Technically you are allowed to go Pro Se (without an attorney) and all the forms should be online if you search for your county court.  Some states seem to have easier paperwork than others, and what you are asking for is not unreasonable.  Check out the online forms and decide.  I can't imagine it will be denied, but is he the type to cross-file with some other motion for full custody based on nonsense just to retaliate? If so, then get an attorney.

Panther1's picture

believe it or not things even out.  If he has Christmas eve and Christmas Day in his week, then you have New Years eve and new years day.

Thanksgiving is sometimes early in November and sometimes later in November.

Don't get discouraged, just ride it all out and let the cycle of time just change things.

Panther1's picture

Labor day is always the 1st Monday of September.  The point is that the week on/week off will actually rotate over time and over the years.  

Some holidays are date specific and some are not, it will rotate around.

52 weeks is 364 days only and everyone knows that a year makes up of 365 1/4 or something like that, so time will change it.

tog redux's picture

Just sayin', it's never "early in November".

Eh, I wouldn't wait a couple years to get a holiday with the kids. The jerk is being unfair and this is a woman filing, so no court is going to deny her holiday time with her kids.

tog redux's picture

I understand your point, but clearly the guy is not reasonable or he wouldn't have cooked up this scheme to be sure he had all the holidays. And she shouldn't have to wait years for something the court will fix for her.

You are usually the biggest advocate of how easy it is to file pro se and "win", what gives?

Goodluck's picture

Here is the first step that I would suggest---without going to court: If this does not work GLOVES off.

Send dad a certified, return receipt letter. SIGNATURE required by addressee too.

Request a more fair and balanced holiday visitation schedule. You could add: This MUST BE an over site (don't accuse him yet of being an ass, let a lawyer do that) and YOU are sure that he is willing to find a fair and equal  solution.  YOUR hope is to resolve this by the years end however

add a suspense in letter too. 30days is more than reasonable amount of time he should respond. Keep letter short, professional.  Make a copy for your records and keep all postal documents for your records to.
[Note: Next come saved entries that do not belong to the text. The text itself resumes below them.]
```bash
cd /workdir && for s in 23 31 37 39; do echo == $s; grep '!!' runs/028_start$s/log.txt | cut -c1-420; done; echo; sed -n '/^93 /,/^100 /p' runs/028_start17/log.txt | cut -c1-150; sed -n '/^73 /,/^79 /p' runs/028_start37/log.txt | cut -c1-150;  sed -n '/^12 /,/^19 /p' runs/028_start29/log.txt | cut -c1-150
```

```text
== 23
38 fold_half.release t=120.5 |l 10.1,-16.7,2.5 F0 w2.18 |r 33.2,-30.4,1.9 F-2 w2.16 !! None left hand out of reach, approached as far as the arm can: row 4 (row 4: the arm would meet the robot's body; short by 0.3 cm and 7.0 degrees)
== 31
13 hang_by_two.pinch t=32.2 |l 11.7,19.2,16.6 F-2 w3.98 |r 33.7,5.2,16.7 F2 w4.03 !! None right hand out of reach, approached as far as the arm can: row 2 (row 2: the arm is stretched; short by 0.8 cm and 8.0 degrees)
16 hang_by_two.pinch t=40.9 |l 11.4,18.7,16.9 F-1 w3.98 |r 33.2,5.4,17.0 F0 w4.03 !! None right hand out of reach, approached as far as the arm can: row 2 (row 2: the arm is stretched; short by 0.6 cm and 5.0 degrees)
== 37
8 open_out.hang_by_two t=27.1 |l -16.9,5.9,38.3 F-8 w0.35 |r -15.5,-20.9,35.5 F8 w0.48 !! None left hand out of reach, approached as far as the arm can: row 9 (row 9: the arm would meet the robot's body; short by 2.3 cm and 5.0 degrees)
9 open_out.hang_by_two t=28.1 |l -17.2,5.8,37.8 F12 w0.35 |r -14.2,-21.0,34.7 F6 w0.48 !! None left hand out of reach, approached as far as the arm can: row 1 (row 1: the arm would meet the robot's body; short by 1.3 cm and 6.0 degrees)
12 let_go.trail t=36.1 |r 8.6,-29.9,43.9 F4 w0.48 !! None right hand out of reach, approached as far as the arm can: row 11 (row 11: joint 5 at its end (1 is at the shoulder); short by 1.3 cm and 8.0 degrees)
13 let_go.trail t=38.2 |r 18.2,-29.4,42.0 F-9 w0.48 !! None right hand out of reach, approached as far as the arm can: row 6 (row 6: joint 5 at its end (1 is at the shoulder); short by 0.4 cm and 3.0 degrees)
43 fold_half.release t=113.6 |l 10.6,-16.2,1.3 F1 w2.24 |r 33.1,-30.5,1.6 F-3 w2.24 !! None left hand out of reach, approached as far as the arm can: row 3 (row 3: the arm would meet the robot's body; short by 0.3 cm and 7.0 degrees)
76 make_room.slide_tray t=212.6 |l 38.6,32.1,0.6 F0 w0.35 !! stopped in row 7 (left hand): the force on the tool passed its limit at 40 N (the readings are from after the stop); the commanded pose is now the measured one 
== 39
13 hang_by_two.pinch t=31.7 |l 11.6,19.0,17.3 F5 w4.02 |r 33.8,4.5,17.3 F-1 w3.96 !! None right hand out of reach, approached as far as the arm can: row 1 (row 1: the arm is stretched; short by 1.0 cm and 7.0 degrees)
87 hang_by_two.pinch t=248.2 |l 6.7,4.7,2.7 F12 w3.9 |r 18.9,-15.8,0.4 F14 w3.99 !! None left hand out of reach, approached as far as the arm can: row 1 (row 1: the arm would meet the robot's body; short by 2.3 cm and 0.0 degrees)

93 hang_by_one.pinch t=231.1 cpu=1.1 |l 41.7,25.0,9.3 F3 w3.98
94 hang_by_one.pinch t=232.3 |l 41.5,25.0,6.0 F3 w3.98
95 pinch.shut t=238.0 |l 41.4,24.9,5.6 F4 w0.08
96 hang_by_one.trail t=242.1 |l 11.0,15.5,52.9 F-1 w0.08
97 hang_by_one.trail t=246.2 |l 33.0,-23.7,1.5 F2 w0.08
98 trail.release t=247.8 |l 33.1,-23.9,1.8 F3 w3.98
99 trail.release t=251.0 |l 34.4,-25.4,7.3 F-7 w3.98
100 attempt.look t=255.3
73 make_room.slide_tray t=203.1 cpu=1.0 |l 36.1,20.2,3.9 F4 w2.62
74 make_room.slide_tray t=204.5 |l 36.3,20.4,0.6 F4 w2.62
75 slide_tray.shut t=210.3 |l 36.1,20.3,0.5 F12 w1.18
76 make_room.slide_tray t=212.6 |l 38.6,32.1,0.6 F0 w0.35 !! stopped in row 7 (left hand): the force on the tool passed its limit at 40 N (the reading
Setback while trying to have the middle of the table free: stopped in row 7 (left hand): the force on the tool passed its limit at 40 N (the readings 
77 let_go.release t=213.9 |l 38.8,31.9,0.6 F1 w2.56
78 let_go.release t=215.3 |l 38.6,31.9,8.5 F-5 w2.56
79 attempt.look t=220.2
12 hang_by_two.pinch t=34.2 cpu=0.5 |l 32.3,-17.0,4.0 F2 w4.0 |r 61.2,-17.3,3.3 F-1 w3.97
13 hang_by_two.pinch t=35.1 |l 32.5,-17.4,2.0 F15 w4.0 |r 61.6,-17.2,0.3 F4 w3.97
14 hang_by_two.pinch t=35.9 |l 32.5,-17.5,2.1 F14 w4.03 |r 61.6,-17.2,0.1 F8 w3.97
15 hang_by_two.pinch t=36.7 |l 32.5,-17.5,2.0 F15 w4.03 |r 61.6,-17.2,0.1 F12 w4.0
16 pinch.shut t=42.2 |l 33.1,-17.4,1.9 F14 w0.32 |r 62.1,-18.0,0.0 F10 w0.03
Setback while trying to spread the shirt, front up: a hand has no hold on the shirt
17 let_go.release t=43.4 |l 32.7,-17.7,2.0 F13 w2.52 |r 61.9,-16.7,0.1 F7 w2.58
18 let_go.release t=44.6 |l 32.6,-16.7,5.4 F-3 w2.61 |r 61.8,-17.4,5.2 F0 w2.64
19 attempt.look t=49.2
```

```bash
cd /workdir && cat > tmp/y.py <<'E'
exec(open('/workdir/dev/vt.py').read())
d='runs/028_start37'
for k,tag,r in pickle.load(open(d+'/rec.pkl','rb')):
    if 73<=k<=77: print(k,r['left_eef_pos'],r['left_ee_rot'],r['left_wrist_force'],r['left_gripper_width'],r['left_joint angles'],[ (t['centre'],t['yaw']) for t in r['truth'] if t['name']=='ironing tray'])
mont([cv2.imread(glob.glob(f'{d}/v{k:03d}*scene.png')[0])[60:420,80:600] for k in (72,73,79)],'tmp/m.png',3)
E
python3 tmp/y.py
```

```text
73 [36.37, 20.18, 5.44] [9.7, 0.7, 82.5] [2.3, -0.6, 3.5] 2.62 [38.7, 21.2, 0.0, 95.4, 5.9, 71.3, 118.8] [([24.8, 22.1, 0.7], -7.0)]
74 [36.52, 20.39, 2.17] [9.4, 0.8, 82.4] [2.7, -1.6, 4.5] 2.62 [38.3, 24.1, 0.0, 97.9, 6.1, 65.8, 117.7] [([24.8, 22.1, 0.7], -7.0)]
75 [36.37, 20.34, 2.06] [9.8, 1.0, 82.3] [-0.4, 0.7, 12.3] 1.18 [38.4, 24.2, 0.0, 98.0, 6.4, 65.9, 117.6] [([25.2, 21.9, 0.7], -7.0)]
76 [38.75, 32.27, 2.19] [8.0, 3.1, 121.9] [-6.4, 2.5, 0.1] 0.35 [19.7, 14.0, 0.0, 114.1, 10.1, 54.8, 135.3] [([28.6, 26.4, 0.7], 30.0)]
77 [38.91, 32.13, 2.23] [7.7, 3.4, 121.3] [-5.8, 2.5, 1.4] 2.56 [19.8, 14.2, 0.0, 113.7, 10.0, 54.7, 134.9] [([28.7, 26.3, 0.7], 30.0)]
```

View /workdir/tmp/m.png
Just curious why doent mom have full physical custody. Most do, even if they have felonies and various charges in their past.

Just remember if he fails to respond---1. you have a letter showing your desire to work this out TO not waste money and courts time and 2. He looks like a big ass for refusal to keep kid away from parent. File for court and attorney fees if this does go to court. Doubt if you will get it but doesnt hurt to ask.
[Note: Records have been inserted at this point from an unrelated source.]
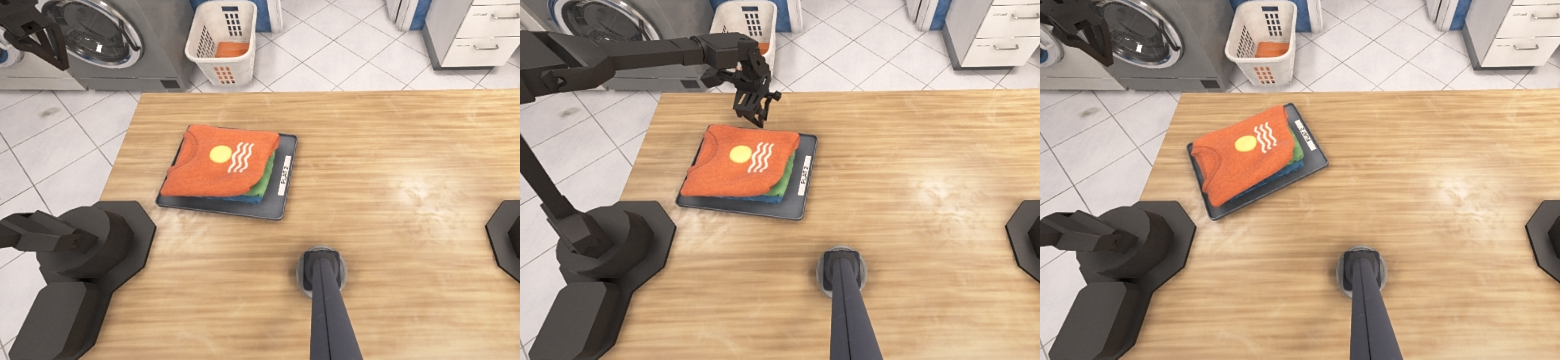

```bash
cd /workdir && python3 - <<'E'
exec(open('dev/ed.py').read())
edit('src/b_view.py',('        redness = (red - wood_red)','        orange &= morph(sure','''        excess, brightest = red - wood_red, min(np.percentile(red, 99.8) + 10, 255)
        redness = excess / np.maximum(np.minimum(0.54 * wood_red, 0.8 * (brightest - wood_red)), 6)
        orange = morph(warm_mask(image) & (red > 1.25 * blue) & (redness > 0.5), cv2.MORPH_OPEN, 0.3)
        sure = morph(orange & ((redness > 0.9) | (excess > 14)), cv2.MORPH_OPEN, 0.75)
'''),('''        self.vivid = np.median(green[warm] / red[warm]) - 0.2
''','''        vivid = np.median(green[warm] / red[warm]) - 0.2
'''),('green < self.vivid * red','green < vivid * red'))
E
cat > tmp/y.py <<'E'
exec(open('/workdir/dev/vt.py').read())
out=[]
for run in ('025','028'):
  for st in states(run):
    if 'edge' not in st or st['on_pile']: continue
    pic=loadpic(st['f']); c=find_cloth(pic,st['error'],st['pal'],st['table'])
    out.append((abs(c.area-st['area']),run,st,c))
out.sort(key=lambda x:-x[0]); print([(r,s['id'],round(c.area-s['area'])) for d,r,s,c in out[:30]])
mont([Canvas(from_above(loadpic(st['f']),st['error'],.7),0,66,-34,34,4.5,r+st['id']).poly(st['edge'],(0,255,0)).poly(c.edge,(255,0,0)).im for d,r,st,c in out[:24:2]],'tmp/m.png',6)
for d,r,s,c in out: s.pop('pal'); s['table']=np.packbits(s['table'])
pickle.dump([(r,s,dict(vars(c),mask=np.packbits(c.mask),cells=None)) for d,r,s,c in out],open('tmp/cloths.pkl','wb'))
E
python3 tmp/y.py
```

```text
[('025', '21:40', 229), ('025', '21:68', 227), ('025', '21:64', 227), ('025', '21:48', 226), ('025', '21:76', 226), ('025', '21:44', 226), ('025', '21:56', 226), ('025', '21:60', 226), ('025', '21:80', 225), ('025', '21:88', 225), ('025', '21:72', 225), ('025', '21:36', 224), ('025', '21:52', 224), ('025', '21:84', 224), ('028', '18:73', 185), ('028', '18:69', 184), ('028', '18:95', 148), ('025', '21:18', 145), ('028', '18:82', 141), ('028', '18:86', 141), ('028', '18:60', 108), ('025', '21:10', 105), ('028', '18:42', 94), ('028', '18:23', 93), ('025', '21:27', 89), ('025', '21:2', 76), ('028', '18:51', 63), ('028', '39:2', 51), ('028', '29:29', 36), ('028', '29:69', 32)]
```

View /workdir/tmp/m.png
GoodLuck---Expect dad will say that he already has plans for this year. THAT Is why I suggest that he have odd years (2019) and you have even years. Include spring break, and 1/2 of summers too.

 

tog redux's picture

50/50 custody is pretty common nowadays.

Good idea on the attempt to ask him to change the schedule.

Panther1's picture

Whenever you send a certified, return receipt letter, Signature required letter, send the exact same letter with no return address through normal standard mail delivery.
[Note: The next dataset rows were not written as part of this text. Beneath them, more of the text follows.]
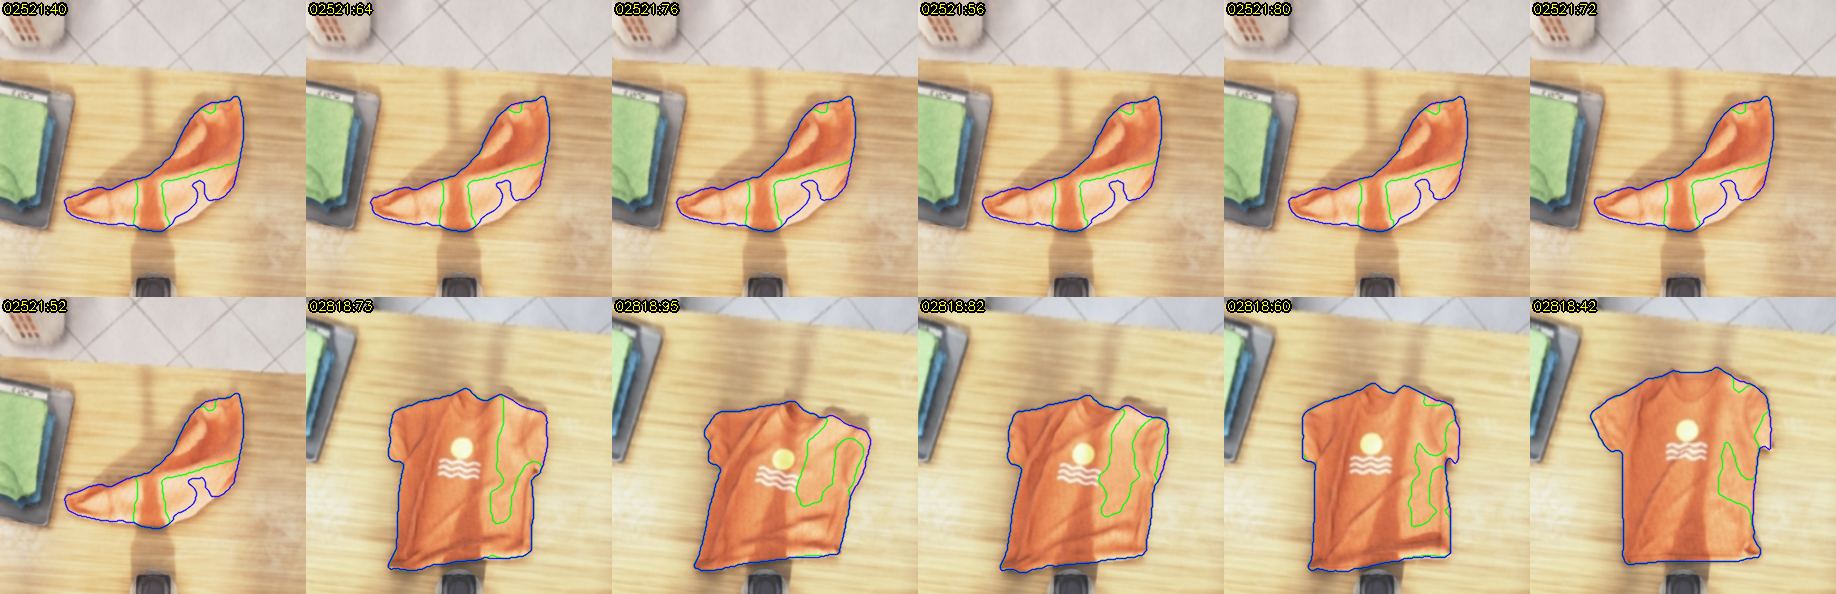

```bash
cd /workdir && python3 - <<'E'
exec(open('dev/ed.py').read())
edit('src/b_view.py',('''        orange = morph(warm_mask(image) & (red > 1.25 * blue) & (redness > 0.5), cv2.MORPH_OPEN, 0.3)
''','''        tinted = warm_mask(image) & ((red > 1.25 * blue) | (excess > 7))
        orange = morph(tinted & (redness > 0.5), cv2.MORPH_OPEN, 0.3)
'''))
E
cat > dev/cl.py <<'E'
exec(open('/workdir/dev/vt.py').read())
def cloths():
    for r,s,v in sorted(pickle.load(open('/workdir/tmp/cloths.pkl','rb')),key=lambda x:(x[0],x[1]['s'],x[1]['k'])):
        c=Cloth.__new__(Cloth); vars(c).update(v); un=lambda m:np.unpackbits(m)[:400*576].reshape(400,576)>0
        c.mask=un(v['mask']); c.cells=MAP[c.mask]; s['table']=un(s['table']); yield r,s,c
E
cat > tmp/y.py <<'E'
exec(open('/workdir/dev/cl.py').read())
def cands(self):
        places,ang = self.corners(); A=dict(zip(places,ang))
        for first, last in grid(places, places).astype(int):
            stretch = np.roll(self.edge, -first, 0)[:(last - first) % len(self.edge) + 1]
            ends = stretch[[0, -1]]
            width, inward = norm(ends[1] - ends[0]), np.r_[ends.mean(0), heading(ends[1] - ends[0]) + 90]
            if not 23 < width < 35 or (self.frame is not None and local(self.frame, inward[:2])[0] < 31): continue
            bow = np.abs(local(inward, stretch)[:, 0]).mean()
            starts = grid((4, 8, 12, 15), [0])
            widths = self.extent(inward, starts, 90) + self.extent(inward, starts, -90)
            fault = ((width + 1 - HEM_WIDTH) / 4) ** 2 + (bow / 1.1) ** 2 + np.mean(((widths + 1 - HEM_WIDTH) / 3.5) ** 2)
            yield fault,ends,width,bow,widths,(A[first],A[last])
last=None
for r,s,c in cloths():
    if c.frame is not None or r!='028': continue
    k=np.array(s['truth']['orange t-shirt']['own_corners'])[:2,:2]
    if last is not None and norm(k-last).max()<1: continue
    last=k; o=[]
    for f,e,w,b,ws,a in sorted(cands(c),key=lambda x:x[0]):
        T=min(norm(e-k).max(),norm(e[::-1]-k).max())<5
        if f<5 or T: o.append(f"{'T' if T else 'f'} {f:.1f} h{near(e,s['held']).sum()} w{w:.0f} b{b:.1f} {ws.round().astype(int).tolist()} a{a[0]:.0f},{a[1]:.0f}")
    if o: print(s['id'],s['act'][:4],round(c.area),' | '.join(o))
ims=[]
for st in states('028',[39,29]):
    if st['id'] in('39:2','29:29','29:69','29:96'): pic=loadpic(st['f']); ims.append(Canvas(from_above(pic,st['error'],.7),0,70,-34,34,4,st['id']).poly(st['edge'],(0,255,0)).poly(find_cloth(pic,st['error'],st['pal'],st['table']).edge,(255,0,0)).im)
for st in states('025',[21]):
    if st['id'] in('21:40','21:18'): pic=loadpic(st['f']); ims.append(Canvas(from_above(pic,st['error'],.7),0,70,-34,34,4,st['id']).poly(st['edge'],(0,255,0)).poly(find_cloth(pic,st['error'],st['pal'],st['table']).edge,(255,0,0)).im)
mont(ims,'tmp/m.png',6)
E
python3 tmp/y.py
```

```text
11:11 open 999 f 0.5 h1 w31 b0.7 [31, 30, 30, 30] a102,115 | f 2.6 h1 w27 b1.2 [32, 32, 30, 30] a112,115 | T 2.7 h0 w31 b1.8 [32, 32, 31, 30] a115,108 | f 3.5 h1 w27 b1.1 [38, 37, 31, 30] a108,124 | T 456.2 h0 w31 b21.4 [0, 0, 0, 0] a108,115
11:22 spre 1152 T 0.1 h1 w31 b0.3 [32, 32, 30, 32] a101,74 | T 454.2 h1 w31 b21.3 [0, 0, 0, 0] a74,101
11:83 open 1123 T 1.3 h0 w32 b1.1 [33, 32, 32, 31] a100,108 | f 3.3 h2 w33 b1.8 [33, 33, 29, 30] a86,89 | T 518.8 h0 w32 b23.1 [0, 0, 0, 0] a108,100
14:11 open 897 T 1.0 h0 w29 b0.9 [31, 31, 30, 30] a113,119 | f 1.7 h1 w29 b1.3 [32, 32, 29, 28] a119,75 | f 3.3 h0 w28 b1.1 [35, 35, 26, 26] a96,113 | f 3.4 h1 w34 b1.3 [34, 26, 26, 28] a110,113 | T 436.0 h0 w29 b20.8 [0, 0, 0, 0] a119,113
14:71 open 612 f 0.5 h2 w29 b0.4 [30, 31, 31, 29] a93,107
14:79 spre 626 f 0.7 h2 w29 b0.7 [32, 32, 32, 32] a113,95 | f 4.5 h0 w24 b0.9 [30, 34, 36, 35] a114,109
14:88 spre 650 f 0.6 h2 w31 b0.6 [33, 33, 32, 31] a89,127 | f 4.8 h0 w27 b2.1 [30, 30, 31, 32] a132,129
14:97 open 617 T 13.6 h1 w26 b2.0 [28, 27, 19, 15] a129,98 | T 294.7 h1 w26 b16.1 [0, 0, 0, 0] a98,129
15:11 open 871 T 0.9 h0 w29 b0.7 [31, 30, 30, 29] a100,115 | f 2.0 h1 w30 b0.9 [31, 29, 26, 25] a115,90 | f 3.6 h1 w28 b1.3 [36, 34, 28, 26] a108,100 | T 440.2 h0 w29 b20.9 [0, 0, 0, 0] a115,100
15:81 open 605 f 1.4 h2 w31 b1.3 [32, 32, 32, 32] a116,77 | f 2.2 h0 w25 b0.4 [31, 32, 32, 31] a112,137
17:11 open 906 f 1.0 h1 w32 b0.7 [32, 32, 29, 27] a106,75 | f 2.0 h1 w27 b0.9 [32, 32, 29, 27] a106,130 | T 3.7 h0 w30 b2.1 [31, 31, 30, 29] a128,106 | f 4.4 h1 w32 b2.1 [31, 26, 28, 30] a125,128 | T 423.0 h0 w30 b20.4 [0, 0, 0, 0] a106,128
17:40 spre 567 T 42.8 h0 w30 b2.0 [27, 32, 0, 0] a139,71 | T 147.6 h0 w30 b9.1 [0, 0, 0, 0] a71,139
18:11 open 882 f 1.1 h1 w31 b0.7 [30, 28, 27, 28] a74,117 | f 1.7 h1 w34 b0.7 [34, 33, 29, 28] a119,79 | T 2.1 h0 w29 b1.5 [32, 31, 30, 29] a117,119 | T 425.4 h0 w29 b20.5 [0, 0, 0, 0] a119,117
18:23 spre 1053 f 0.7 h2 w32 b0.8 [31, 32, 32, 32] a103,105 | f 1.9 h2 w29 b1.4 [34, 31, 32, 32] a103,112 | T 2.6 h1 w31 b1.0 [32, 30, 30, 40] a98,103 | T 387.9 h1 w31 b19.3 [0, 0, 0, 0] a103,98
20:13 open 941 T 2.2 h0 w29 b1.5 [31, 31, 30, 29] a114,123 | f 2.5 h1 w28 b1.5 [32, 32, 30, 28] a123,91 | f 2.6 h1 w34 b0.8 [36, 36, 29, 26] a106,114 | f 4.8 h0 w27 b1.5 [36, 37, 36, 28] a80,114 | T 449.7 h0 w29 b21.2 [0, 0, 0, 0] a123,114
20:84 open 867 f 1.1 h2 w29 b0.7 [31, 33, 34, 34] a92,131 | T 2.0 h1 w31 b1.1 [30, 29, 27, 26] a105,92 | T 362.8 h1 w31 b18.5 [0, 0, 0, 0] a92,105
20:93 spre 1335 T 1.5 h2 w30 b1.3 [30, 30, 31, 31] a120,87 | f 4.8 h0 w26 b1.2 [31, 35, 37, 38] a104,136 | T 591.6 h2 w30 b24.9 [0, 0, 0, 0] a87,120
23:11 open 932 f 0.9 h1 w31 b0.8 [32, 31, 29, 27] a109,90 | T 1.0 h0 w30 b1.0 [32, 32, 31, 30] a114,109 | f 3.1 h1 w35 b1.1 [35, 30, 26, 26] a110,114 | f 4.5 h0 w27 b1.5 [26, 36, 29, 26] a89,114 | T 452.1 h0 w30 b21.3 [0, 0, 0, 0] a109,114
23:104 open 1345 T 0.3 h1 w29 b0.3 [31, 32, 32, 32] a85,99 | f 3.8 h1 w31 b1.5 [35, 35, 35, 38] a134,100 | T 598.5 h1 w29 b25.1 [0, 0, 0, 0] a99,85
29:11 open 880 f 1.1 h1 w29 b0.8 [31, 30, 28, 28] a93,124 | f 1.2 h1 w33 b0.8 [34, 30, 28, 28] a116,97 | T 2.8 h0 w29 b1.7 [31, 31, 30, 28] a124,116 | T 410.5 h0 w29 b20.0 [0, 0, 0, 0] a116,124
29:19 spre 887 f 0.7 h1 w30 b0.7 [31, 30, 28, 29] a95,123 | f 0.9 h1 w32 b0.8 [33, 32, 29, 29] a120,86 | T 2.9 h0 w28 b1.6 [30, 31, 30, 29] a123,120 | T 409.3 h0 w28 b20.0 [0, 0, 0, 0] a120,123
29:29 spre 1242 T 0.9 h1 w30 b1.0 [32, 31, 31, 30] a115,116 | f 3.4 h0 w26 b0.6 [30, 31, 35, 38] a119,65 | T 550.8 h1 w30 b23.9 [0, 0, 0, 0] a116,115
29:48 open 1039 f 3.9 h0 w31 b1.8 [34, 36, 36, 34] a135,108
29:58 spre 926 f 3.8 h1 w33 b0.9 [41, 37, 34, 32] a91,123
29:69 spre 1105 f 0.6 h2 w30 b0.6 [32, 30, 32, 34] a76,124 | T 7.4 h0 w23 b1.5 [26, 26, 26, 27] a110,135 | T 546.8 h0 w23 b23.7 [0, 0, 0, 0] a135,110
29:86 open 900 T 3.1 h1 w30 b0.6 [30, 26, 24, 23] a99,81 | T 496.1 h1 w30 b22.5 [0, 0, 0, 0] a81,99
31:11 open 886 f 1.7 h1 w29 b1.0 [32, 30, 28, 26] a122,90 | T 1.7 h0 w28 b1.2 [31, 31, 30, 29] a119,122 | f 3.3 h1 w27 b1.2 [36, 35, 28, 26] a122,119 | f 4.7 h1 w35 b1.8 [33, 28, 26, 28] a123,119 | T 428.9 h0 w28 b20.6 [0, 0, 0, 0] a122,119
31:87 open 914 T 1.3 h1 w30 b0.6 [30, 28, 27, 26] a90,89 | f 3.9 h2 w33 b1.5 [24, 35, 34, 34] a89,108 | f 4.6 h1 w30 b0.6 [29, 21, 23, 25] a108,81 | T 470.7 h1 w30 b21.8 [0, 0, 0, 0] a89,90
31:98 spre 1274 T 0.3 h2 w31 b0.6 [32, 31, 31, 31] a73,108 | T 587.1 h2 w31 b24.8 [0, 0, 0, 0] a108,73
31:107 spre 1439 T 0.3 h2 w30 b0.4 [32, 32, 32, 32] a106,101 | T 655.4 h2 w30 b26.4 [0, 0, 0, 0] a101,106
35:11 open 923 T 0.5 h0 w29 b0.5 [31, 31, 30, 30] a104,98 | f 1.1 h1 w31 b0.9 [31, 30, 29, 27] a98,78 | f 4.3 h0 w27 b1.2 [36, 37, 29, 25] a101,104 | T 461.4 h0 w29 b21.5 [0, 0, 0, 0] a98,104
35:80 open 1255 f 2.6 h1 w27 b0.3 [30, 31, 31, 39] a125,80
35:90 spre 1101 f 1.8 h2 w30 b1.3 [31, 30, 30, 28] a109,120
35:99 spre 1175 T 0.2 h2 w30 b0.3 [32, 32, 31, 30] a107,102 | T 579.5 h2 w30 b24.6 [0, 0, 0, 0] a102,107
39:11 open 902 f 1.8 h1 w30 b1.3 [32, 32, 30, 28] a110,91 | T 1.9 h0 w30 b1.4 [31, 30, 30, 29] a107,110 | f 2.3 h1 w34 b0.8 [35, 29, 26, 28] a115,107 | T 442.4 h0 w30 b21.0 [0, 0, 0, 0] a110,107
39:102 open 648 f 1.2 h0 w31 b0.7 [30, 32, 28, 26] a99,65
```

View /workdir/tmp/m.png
Then when the recipient refuses to sign for the certified, RRR letter and you have the proof for the jodge that the father refused to sign for it, you can tell the jodge in court that you mailed the exact same letter, same day, in a blank envelope and the judge will then know that the father got that letter.

Maxwell09's picture

Find out what he wants and trade him for it. Suggest adding a special day (his birthday) or something he's usually doesn't get and be like "you know we should really work on putting more holidays into rotation..."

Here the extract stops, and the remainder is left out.